El segundo contenido de la nueva evangelización es el "Reino de Dios"; el primero fue la conversión como ya vimos. Es la reflexión del card. Ratzinger en una conferencia pronunciada en el Jubileo de los catequistas, en el año 2000.
A la hora de evangelizar, y ya ha sonado la hora de Dios para propulsar esta nueva evangelización, el primer contenido debe ser la conversión razonable y amable, que crea un nuevo estilo de vida, rompiendo las ataduras de ir "como todos" y actuar "como todos". Dios recupera el primado en la vida; se ve con los ojos de Dios, se ama con el corazón de Dios, haciendo el bien para vencer el mal, sin concesiones aunque la mentalidad dominante señale otras cosas.

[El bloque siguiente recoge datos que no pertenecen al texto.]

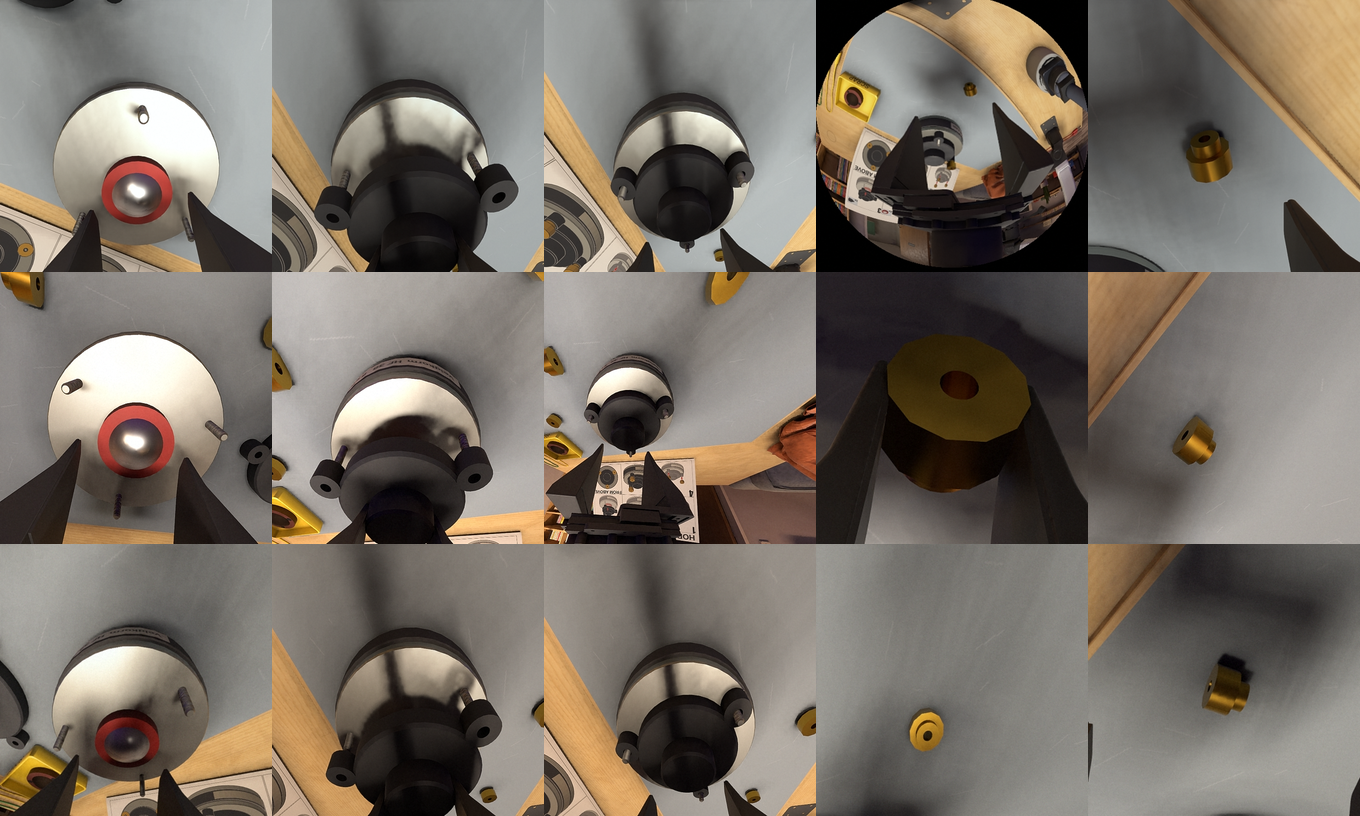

El segundo contenido de la nueva evangelización es el Reino de Dios. De él habla la evangelización, hacia él encamina a los hombres. Continuaba Ratzinger diciendo:
"El Reino de Dios
En la llamada a la conversión está implícito, como condición fundamental, el anuncio del Dios vivo. El teocentrismo es capital en el mensaje de Jesús y debe constituir también el corazón de la nueva evangelización. La palabra clave del anuncio de Jesús es Reino de Dios. Pero Reino de Dios no es una cosa, una estructura social o política, una utopía. El Reino de Dios es Dios.
Reino de Dios quiere decir que Dios existe, vive, está presente y obra en el mundo, en nuestra vida, en mi vida. Dios no es una lejana "causa última" ni tampoco el "gran arquitecto" del deísmo, que montó la máquina del mundo y ahora estaría fuera. Al contrario, Dios es la realidad más presente y decisiva en cada acto de mi vida, en cada momento de la historia.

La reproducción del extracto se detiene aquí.